First, then, as in duty and in gallantry bound, we must construe this hard word. The figure Asyndeton, in Grammar, is that by which conjunctions are omitted, and an unconnected appearance given to the sentence, which is frequently inexpressibly beautiful. Who is there of our rising orators who has not glowed with all the inspiration of a Roman, when Fancy echoes in his ears the brief, the unconnected, and energetic thunders of the Consul, "Abiit, excessit, evasit, erupit?" What reader of Tragedy does not sympathize with the Orosmane of Voltaire, when, upon the receipt of the billet from Zayre, his anxiety bursts out in those beautifully unconnected expressions,

"Donne !-qui la porte?-donne!”

The use of connecting particles in either of these cases would have ruined every thing. They would have destroyed the majesty of Cicero, and reduced to the level of an every-day Novelist the simple tenderness of Orosmane.

The use of this figure, however, is not confined to particular sentences or expressions. It sometimes pervades the five Acts of what is miscalled a Regular Drama, or spreads an uncertain transparent gleam over the otherwise insupportable sameness of

some inexplicable Epic. Numberless are the writers who have been indebted to its assistance; but our own, our immortal countryman, Shakspeare, preserves an undisputed station at the head of the List. Fettered by no imitation, but the imitation of Nature; bound down to no rules but the vivid conceptions of an untutored, self-working Genius,—he hurries us from place to place with the velocity of a torrent; we appear to be carried on by a rushing stream, which conveys our boat so rapidly in its eddies, that we pass through a thousand scenes, and are unable to observe for a moment the abruptness with which the changes are effected. Our modern Farce-writers have, with laudable emulation, followed the example of this great master of the Stage; but, as in their use of this figure they possess the audacity without the Genius of the Bard they imitate, they cannot prevent us from perceiving the frequent Asyndeton in place, in plot, or in character. The beauty of the countries to which they introduce us is not such as to withdraw us from the contemplation of the outrageously miraculous manner in which we were transported to them.

We have delayed the reader quite long enough with this preliminary discussion, and will now enter at once upon our main subject;-the Asyndeton in Life.

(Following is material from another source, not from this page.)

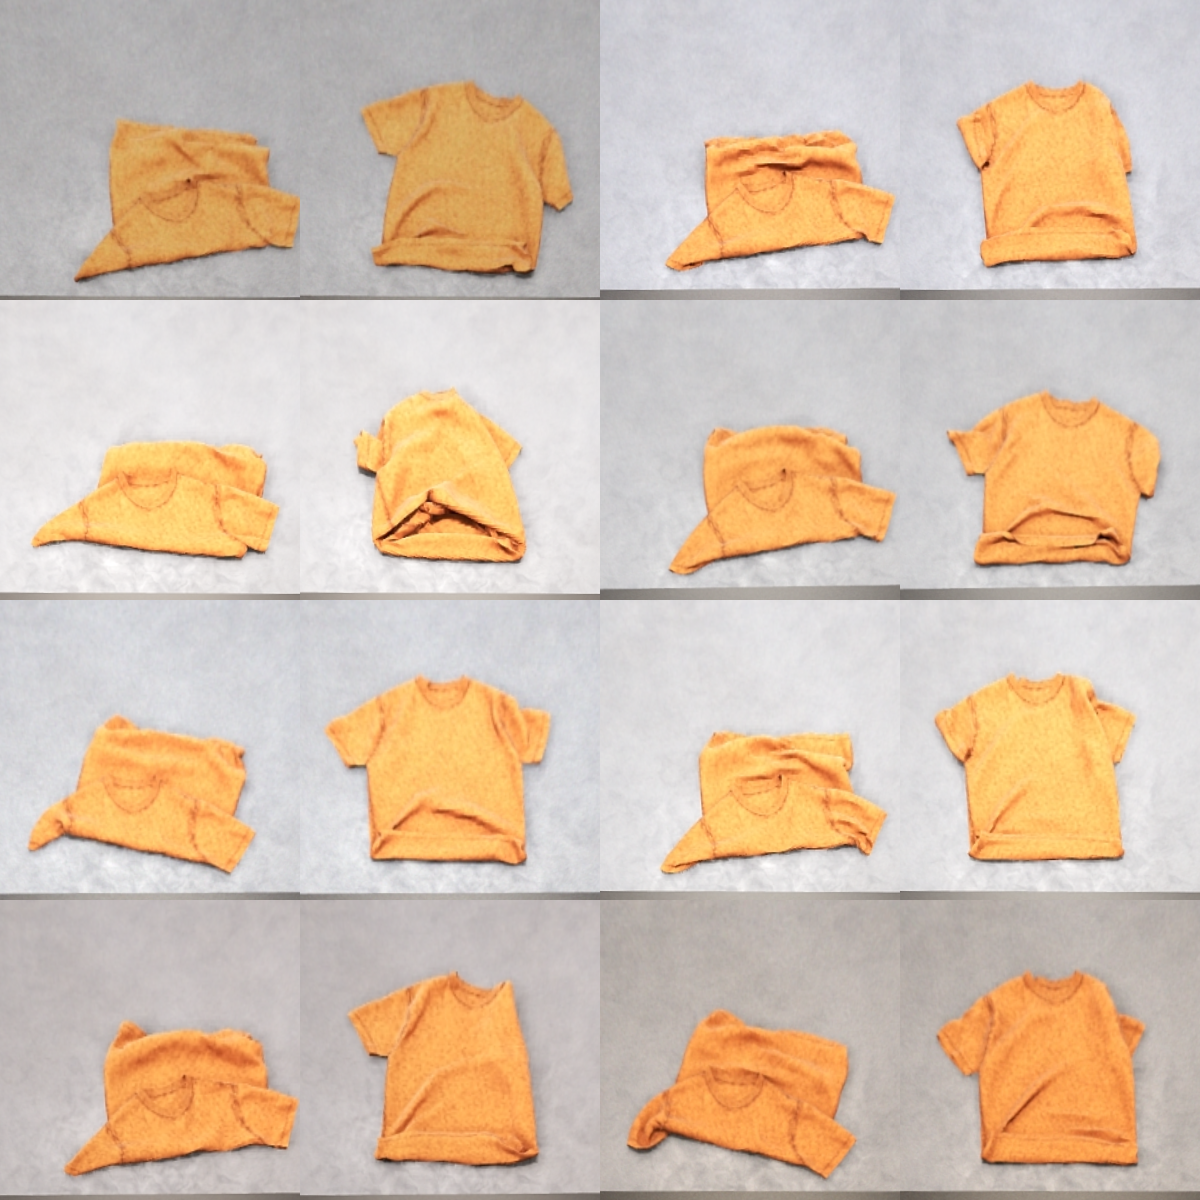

We should imagine that few of our readers are ignorant of the charms of novelty; few have lived through their boyhood and their youth without experiencing the disgust which a too frequent repetition of the same pleasure infallibly produces. There is in Novelty a charm, the want of which no other qualification can in any degree compensate. The most studied viands for the gratification of the appetite please us when first we enjoy them, but the enjoyment becomes tasteless by repetition, and the "Crambe repetita" of satiety provokes nausea instead of exciting desire. Thus it is in other and weightier matters. The pleasures which we first devoured with avidity lose much of their relish when they recur a second time, and are mere gall and wormwood to us when their sweets have become familiar to our taste. A common everyday character, although its possessor may enjoy abundance of worth and good sense, makes no impression on our minds; but the novelty of capricious Beauty or uncultivated Genius finds a sure road to our hearts.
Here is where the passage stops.